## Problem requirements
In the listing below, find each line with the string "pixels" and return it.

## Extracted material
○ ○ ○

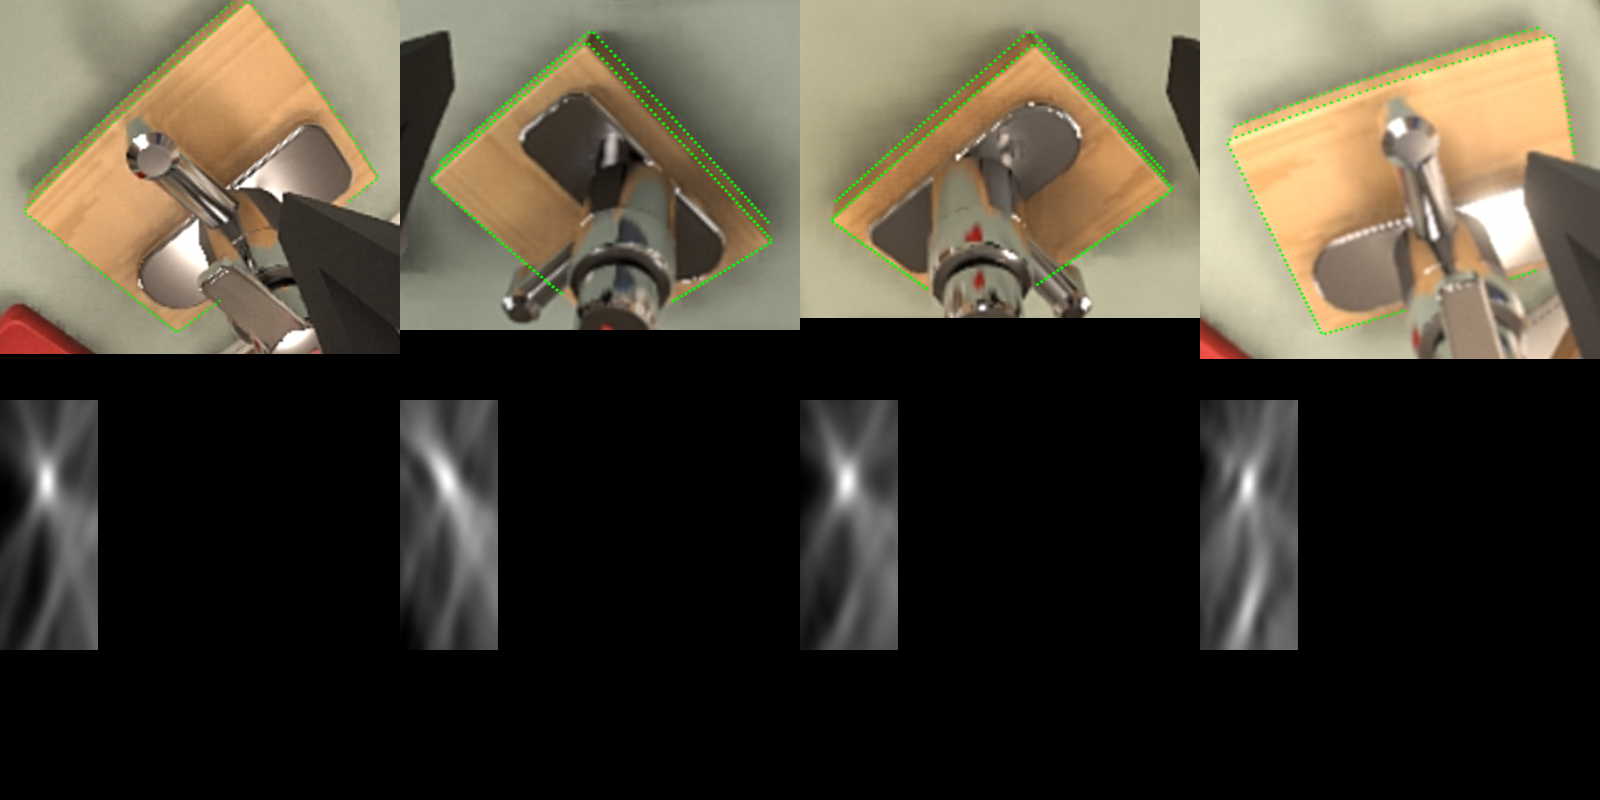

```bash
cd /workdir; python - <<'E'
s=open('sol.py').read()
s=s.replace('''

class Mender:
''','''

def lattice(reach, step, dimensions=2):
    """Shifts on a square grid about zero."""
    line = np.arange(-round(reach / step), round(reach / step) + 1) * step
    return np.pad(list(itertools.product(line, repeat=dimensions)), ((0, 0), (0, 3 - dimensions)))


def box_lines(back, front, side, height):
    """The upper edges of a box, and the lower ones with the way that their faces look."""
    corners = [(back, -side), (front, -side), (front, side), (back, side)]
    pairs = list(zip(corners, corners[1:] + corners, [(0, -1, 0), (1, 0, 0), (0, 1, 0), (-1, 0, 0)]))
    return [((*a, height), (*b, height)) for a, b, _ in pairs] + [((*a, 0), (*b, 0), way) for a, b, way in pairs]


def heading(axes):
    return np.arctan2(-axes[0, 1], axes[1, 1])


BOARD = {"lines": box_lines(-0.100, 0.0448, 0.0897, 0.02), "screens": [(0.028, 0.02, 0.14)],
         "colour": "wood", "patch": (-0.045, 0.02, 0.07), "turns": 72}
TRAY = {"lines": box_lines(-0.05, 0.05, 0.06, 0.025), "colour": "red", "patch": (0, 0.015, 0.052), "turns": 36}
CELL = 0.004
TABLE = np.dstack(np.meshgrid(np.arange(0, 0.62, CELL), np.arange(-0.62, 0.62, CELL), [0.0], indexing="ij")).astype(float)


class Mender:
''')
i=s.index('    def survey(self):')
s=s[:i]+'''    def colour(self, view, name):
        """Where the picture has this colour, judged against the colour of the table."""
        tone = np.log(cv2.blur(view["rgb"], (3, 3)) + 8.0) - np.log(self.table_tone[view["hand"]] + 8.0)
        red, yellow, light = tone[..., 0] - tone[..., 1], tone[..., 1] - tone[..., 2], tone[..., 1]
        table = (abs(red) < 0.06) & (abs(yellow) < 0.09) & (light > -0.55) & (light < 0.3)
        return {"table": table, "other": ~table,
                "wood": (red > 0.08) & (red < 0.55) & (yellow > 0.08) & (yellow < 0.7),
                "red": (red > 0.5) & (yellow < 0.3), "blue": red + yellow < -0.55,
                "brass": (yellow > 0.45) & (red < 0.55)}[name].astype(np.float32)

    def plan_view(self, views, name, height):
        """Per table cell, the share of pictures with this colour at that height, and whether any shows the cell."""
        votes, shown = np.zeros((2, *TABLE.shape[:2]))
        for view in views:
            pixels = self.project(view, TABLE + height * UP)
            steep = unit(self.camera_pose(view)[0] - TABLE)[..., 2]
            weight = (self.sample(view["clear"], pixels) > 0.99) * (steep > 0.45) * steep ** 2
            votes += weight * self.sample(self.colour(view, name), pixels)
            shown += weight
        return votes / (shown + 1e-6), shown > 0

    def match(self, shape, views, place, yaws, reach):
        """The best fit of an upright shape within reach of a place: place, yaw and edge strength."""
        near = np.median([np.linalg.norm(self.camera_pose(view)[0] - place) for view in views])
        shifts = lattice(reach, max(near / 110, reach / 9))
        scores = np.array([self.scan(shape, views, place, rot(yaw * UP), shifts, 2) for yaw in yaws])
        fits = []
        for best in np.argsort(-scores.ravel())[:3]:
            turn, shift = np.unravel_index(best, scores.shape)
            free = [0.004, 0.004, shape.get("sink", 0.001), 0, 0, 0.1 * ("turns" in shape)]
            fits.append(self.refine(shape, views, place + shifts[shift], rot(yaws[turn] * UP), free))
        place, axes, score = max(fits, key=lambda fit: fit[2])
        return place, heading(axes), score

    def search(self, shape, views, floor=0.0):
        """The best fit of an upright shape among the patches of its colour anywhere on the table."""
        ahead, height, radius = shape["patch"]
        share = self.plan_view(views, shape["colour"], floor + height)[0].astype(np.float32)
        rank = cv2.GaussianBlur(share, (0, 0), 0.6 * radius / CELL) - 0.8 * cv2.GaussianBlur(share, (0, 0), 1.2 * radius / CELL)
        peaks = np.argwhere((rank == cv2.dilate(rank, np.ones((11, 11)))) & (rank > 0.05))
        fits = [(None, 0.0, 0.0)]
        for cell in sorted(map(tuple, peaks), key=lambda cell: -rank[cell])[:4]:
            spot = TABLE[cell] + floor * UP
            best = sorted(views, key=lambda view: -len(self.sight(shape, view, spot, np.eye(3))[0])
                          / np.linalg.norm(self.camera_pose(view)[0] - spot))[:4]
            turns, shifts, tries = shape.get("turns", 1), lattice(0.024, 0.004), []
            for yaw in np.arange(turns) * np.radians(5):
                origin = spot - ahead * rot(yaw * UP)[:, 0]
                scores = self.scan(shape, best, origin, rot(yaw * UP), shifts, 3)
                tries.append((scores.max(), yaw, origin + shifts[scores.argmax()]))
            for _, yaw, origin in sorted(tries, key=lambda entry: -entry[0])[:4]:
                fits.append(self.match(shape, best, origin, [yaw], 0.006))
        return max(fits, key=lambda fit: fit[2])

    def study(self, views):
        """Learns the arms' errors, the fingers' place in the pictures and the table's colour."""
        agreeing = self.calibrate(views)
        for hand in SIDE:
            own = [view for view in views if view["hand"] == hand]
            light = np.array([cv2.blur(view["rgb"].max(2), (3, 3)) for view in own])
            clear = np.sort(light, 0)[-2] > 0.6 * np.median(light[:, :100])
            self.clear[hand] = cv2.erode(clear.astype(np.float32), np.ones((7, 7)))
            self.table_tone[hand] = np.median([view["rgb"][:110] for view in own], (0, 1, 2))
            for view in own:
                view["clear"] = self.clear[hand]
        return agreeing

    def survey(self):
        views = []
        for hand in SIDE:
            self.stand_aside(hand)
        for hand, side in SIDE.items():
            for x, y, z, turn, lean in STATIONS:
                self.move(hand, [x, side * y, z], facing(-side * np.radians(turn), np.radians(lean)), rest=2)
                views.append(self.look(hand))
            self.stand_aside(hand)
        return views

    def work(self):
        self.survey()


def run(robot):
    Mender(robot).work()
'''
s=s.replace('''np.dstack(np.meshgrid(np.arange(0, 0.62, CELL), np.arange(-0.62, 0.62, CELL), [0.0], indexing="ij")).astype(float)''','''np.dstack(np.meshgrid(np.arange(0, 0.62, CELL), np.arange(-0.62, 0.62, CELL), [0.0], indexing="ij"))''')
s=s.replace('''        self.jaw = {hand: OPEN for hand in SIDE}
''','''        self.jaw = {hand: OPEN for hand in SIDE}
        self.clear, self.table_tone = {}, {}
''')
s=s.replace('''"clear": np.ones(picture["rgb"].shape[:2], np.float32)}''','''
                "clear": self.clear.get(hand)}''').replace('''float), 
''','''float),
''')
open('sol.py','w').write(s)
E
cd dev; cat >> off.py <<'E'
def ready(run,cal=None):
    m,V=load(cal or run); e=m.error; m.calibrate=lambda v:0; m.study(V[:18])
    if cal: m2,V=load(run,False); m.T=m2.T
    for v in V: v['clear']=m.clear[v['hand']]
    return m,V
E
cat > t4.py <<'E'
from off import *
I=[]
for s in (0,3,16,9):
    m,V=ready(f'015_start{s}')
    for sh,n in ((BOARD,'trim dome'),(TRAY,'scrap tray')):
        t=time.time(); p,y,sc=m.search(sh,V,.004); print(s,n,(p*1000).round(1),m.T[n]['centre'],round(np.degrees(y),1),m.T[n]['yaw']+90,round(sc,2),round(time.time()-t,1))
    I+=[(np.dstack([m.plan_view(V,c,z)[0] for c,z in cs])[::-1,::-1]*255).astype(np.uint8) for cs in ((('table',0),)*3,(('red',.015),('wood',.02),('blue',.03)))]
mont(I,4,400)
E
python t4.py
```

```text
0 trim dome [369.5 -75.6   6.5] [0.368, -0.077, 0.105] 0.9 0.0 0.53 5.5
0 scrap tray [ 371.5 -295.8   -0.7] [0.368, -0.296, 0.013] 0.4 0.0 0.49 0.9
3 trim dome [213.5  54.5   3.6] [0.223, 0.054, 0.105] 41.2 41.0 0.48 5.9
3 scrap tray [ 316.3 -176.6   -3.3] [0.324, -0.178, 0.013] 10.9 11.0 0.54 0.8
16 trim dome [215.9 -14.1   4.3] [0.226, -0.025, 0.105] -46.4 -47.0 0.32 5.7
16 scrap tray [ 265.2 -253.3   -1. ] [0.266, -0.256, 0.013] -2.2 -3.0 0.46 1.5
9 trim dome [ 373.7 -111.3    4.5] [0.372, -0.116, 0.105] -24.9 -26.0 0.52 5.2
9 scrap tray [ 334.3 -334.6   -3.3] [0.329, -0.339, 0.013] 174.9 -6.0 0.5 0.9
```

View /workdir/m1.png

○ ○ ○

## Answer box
            pixels = self.project(view, TABLE + height * UP)
            weight = (self.sample(view["clear"], pixels) > 0.99) * (steep > 0.45) * steep ** 2
            votes += weight * self.sample(self.colour(view, name), pixels)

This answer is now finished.